Liebevoll streicht Daniel Pluta der Patientin im Aufenthaltsraum über den Arm. „Möchten Sie fernsehen und dabei etwas trinken? Einen Saft, Kaffee oder ein Wasser vielleicht?“, fragt er die Frau mit ruhiger, angenehm beruhigender Stimme. Die Angesprochene bejaht beides, entscheidet sich für Wasser, welches Daniel Pluta ihr kurz danach bringt. Ins Glas hat er einen Strohhalm gesteckt, damit die Patientin, während er ihr Getränk hält, einfacher und entspannter trinken kann. Daniel Pluta bleibt bei ihr, bis sie ausgetrunken hat, plaudert währenddessen mit der Patientin, die sich sichtlich über die Zuwendung freut, über dies und das.

Besuchszeit rund um die Uhr

Es ist eine von vielen anderen Alltagsszenen auf der Palliativstation des Kreiskrankenhauses Weißwasser. Erkennbaren Stress und Hektik beim Personal gibt es hier ebenso wenig wie typisches Krankenhausmobiliar oder sterile Räume. Alles ist eingerichtet wie das gemütliche Zuhause einer Wohngemeinschaft, in der selbst Zimmerpflanzen und ein mit Saft, Bier und Sekt gefüllter Kühlschrank, Schalen mit Früchten und Süßigkeiten nicht fehlen. Maximal sechs Patienten können auf Station betreut werden. Besuchszeit ist rund um die Uhr. Angehörige können sogar auf Station schlafen, um ihren Familienmitgliedern nah sein und Beistand leisten zu können. Denn schwerste Erkrankungen gibt es in jedem Alter und viele Familien wohnen weit voneinander entfernt, weshalb das Angebot unverzichtbar ist.

Wohlfühlambiente rundum

Doch trotz Wohlfühlambiente ist und bleibt die Station ein Krankenhausbereich, in dem ausschließlich Patienten mit fortgeschrittenen, unheilbaren Erkrankungen durch ein spezialisiertes Team von Ärzten, Pflegenden, Mitarbeitern der Bereiche Psychoonkologie, Sozialdienst, Seelsorge, Physio- und Ergotherapie, Hospizdienst und dem SAPV-Team betreut werden, um ihre Lebensqualität zu verbessern.
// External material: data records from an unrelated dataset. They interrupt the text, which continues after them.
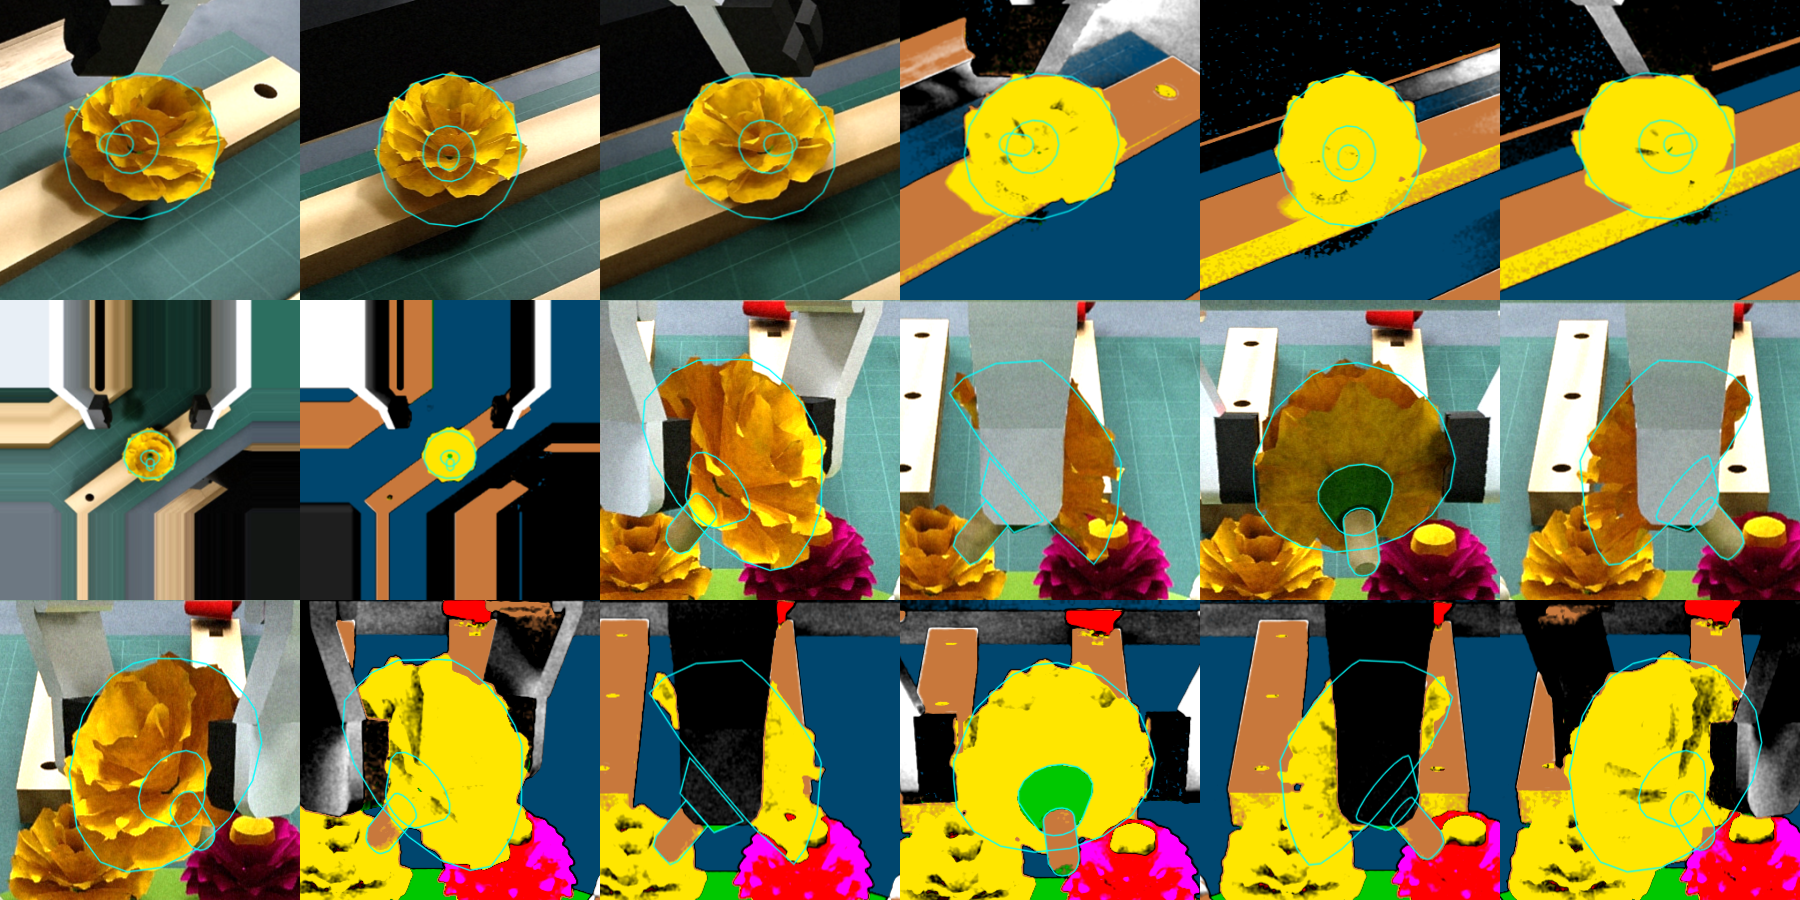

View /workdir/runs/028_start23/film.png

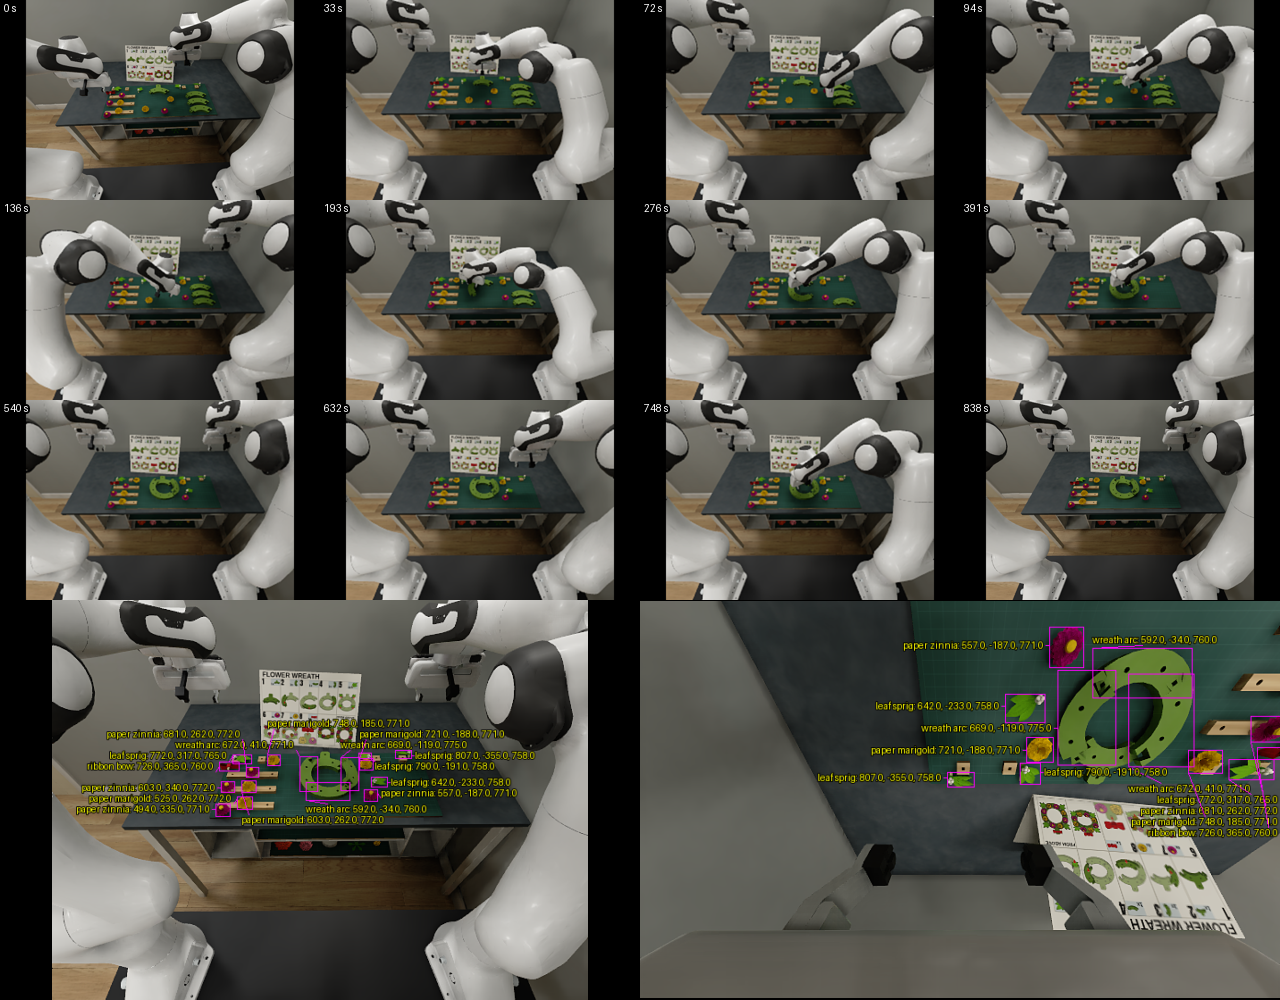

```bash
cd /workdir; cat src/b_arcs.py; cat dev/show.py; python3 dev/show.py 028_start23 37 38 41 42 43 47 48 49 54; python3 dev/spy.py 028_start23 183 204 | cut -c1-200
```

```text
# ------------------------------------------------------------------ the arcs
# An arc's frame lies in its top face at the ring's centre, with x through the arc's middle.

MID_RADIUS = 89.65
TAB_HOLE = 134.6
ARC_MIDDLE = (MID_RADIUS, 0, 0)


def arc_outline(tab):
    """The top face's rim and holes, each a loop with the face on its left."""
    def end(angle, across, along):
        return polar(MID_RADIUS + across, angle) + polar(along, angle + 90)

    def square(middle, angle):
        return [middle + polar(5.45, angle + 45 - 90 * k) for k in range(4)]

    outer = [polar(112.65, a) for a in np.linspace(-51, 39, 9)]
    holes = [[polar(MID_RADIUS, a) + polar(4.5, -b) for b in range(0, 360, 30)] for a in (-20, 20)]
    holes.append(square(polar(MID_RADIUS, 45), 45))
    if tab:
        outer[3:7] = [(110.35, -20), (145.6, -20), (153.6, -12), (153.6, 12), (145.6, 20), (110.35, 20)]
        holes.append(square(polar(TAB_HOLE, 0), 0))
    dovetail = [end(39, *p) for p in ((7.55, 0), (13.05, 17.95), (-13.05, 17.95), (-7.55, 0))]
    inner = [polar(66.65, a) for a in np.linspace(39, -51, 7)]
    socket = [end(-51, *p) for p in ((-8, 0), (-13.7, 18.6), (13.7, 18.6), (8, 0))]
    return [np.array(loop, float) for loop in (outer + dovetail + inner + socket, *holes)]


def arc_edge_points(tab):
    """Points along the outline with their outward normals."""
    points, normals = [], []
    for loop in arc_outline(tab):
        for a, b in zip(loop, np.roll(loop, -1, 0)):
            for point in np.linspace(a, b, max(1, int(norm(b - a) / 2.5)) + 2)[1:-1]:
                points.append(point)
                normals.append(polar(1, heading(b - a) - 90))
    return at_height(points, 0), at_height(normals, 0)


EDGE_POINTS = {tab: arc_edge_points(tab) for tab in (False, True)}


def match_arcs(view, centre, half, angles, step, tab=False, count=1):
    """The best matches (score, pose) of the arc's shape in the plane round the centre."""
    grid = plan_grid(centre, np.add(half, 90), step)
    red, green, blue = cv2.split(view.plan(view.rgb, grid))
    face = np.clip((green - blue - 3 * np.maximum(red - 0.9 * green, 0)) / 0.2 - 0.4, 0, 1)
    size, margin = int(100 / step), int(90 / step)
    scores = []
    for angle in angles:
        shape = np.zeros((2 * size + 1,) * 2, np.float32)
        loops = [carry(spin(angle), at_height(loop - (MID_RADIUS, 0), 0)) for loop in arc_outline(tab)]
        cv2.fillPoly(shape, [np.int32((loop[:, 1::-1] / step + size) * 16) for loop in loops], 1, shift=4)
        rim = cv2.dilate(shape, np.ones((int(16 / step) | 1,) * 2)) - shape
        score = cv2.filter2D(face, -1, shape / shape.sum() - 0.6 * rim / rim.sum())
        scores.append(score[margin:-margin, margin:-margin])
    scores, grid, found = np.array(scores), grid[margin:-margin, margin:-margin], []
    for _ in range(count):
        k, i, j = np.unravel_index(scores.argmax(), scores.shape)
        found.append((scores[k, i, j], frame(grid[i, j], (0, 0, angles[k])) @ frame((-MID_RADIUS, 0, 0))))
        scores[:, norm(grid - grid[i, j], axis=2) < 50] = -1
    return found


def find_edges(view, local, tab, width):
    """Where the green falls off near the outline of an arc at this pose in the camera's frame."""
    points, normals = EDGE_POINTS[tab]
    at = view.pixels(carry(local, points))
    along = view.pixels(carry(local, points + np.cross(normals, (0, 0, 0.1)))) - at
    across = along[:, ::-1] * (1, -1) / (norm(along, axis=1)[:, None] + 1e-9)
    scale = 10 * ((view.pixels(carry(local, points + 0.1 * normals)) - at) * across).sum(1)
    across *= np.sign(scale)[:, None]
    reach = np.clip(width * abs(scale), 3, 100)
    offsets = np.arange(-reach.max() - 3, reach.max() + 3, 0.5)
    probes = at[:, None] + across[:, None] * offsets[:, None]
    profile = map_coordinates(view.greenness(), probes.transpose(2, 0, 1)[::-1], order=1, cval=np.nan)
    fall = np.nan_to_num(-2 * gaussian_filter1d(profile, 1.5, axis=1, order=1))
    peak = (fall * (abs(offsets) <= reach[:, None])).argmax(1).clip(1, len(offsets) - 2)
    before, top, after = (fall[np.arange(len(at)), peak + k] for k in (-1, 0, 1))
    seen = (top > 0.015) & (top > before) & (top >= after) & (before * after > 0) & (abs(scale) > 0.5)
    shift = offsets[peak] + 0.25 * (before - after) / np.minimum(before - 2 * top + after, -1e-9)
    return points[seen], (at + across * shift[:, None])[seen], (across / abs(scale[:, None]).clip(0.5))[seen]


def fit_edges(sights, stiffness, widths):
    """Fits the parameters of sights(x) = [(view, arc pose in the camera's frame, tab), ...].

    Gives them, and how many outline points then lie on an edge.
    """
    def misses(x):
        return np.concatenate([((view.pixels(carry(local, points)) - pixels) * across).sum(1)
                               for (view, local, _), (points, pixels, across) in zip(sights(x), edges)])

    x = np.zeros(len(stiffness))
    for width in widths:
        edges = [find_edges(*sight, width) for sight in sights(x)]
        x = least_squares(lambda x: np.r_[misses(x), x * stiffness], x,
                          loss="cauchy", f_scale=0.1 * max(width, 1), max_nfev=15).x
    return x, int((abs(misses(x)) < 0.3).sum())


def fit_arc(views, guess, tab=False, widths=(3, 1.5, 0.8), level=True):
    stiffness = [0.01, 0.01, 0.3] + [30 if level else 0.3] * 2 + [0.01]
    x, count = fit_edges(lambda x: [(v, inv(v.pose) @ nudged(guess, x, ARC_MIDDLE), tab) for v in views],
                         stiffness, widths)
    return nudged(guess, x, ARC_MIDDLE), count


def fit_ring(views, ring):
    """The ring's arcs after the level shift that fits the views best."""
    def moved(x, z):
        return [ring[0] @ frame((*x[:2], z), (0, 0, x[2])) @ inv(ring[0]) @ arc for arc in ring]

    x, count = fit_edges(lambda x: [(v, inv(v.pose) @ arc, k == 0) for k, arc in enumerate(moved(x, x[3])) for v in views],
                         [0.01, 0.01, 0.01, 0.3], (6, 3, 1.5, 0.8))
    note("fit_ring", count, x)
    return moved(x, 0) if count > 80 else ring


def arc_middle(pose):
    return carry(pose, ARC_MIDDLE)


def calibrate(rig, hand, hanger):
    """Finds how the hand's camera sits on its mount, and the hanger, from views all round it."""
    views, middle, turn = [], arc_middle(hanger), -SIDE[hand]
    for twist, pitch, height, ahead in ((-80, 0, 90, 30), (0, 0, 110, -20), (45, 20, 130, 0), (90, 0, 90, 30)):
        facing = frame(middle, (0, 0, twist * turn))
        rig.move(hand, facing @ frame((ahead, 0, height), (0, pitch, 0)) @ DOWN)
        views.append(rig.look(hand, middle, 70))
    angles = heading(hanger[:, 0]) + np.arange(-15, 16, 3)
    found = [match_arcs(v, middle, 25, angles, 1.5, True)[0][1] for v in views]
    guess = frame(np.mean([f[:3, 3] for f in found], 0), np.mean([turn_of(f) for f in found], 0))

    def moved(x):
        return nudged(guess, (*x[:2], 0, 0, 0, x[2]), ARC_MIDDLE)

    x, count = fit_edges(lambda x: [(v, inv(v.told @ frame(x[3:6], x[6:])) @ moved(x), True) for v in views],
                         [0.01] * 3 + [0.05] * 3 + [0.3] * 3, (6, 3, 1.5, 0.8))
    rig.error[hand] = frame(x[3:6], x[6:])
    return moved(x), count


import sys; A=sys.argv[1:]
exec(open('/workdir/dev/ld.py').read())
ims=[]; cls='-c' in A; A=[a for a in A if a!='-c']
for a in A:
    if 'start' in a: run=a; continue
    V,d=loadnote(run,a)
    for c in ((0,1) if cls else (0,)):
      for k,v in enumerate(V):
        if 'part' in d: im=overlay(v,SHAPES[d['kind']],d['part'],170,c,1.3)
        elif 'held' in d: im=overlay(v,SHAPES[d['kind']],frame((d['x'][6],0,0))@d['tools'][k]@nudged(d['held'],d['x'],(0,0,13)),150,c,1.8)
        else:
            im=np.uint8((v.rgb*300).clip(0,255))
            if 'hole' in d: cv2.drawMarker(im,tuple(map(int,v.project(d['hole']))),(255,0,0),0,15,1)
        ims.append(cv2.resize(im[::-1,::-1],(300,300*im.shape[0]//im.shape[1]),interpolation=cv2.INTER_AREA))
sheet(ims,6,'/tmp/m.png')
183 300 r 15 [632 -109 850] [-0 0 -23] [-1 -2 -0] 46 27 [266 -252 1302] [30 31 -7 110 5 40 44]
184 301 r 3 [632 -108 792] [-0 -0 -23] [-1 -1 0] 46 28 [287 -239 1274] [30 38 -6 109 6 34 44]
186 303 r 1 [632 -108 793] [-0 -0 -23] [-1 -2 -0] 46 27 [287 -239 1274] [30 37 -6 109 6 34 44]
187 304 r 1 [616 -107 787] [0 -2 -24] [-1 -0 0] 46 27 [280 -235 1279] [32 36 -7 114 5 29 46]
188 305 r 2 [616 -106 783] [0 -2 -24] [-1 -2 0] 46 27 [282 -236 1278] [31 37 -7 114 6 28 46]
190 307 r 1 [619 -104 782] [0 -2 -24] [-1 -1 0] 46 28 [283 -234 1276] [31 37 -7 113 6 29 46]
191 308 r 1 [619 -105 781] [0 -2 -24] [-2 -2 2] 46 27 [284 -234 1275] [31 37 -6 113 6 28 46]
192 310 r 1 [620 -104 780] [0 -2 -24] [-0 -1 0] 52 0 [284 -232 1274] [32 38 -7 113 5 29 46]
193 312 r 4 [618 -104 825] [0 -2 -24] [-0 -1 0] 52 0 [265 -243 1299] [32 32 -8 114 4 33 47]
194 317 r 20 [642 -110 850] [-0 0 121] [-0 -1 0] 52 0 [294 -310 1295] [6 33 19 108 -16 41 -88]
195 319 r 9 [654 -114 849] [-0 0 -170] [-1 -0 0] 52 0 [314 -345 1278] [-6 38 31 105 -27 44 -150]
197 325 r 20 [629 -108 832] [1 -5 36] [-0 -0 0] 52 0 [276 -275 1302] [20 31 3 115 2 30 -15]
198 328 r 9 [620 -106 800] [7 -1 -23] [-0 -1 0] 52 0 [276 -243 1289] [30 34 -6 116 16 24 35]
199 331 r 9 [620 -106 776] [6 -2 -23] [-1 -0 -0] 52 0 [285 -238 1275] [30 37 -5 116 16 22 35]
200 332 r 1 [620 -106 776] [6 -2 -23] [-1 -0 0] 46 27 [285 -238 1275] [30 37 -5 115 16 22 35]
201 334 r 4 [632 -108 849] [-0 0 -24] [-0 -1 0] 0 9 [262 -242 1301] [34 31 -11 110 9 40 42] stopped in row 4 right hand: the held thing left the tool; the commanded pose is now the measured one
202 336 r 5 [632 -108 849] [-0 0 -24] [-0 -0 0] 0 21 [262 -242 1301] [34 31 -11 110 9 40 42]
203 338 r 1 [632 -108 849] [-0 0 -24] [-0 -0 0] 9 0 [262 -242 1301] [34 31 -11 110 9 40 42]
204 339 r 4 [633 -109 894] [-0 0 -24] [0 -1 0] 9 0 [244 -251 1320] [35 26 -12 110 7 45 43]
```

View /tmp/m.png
Deshalb hat sogar die Krankenhausküche in Kooperation mit dem Team der Palliativstation eine individuelle Speisekarte erstellt, von der nahezu zu jeder Zeit Speisen bestellt werden können. Egal, ob sich der Patient Milchreis, Rouladen, Bauernfrühstück oder Eis und Torte wünscht. Sogar selbst kochen ist in der Stationsküche möglich sowie das Essen im Familienkreis im wohnzimmerartigen Aufenthaltsraum. Die Waren dafür werden ebenfalls auf Bestellung angeliefert oder aber die Angehörigen bringen sie mit. All diese stationstypischen Besonderheiten dienen dem Wohlbefinden der Patienten. Denn eine Entlassung nach Symptomkontrolle oder Stabilisierung des Allgemeinzustandes steht auf der Palliativstation im Vordergrund. Leider gelingt das nicht immer. Dennoch ist die Palliativstation keine Sterbestation.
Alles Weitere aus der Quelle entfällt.